On y retrouve Hercule Poirot, impliqué dans l’enquête parce que le meurtrier lui envoie, avant chaque meurtre, une lettre pour narguer le détective (le traditionnel vous m’aurez jamais, je suis plus fort que vous, rire diabolique) ; on se retrouve aussi avec Hastings, malheureusement de passage à Londres pour affaires, & qui est ici d’une stupidité tellement affligeante qu’on se demande comment il fait pour gérer adéquatement son ranch en Argentine. (Ma théorie : il est à Londres parce qu’il est au bord de la faillite.) Puisque l’affaire dégénère assez rapidement en série de meurtres sordides un peu partout en Angleterre, on a droit à une espèce de psychose collective, à de la grande psychiatrie à deux cennes de la part du médecin spécialiste qui doit aider la police, à une trâlée de personnages assez peu intéressants, & à un dénouement que j’avais pas du tout prévu mais qui ne m’a pas beaucoup intéressée non plus.

& maintenant, pour le bon côté de la Force!

Je suis tombée sur ce roman un peu par hasard, en parcourant la section de la bibliothèque dédiée aux romans policiers en anglais, & j’ai pas pu résister à cette couverture si horrible. (Avec le mot mystery comme surligné en rose semi-pastel, je sais pas si vous pouvez le voir — j’ai une appréciation particulière pour ce genre de détail.) Après m’être assurée que c’était le premier tome de la série, je l’ai ramené chez moi sans trop savoir ce qui m’attendait, & je l’ai commmencé.

& seigneur, coup de coeur! (Tellement que j’aurais envie de sortie l’artillerie lourde en matière de points d’exclamation, mais je vais me garder une petite gêne.)

On se retrouve dans le Londres des années vingt, en compagnie de Lord Peter Wimsey, détective amateur mais pas si amateur que ça, bien sûr, de Bunter, son valet imperturbablement compétent, & de Parker, inspecteur de Scotland Yard qui, contrairement à ce qu’on voit dans la plupart des romans policiers british, fait remarquablement bien son travail. Tout ce beau monde est confronté à deux crimes, ou enfin à un crime & à quelque chose comme un crime en puissance : un homme d’affaires juif qui disparaît de sa chambre à coucher en laissant derrière lui ses vêtements, & un homme retrouvé mort dans une baignoire, complètement nu sauf pour une très jolie paire de lunettes.

Aaaah le charme suranné des huis clos impossibles. Comment est-ce qu’on pourrait ne pas aimer ça?

Ce roman a été pour moi une découverte délicieuse, parfaitement adaptée à ce que j’avais envie de lire au moment où je l’ai lu.

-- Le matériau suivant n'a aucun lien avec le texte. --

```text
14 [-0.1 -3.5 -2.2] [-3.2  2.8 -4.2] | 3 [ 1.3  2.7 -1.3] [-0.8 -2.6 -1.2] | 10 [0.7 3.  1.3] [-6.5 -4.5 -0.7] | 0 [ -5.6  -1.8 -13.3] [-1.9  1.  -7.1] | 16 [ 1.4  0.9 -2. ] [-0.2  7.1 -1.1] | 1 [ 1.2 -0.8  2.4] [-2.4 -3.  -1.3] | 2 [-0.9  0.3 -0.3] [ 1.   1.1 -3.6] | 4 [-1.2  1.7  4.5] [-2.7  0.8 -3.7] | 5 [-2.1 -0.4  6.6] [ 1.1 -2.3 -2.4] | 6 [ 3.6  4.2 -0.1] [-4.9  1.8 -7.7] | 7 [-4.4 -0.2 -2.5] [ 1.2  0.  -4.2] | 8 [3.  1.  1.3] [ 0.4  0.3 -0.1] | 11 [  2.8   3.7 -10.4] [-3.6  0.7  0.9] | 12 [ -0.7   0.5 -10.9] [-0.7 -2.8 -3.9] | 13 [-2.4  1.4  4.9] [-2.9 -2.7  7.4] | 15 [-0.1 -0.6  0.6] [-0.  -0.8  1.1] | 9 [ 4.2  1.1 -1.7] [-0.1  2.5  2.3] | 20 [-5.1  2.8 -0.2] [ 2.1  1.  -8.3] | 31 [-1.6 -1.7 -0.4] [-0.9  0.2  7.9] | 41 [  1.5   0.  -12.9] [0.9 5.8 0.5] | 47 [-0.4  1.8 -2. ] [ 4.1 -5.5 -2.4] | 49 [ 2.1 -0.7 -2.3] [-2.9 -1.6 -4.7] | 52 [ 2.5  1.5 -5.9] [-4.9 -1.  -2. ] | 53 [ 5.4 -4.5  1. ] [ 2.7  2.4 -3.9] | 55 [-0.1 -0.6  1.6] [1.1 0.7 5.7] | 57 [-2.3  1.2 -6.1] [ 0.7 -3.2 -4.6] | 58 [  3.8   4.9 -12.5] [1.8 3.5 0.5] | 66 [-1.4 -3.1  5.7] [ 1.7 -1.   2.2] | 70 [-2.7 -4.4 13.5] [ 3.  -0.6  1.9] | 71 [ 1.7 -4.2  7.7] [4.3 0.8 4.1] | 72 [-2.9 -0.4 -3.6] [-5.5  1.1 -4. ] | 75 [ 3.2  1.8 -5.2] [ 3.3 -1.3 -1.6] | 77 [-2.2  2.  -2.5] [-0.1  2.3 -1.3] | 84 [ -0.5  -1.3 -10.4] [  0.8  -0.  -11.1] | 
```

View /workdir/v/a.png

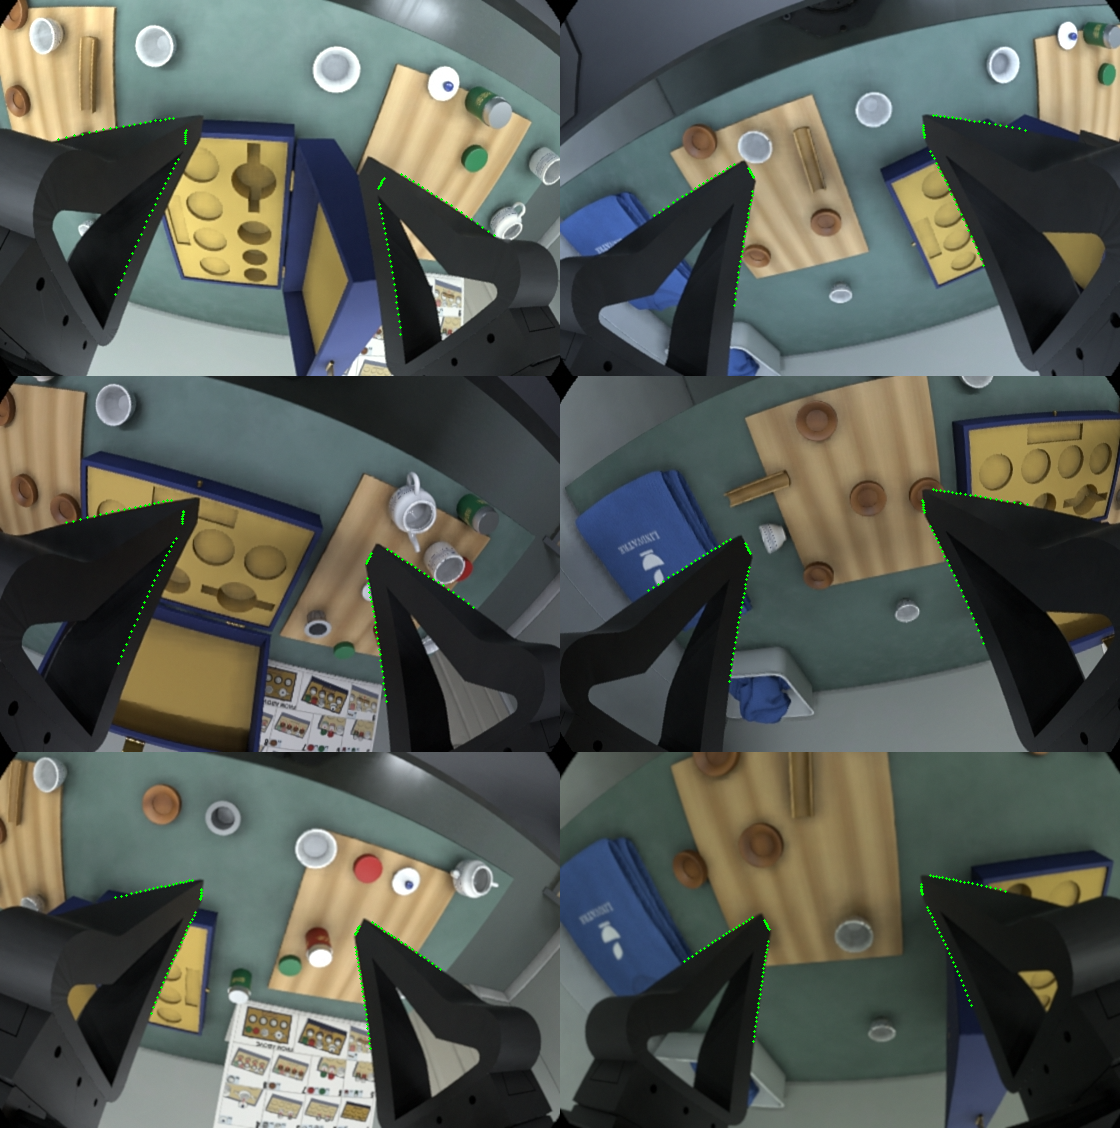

J’ai aimé Lord Peter, verbo-moteur à souhait, adoré la dynamique particulière qui se tisse entre les trois personnages principaux, les relations qui les lient les uns aux autres & que le lecteur apprend peu à peu, devine en grande partie ; j’ai aimé l’époque & le milieu où se situe l’intrigue, bien sûr, cette succession de dîners dans des clubs privés, de bibliothèques douillettes & de bons brandys ; j’ai aimé les doutes qui tenaillent l’inspecteur & le détective tout au long de l’enquête, j’ai aimé que l’auteure fasse comprendre qu’un meurtre ce n’est pas qu’un casse-tête, que les enquêteurs puissent s’y investir, disons, émotionnellement — j’ai tout aimé. J’avais tout deviné, aussi, autour de la page 80, pas parce que je suis particulièrement perspicace, mais juste parce que j’ai lu beaucoup trop de murder mysteries dans ma vie pour pas en reconnaître les ficelles une fois de temps en temps. Mais ça n’a pas du tout affecté le plaisir que j’ai pris à lire ce roman, & j’ai vraiment très très hâte de poursuivre la série.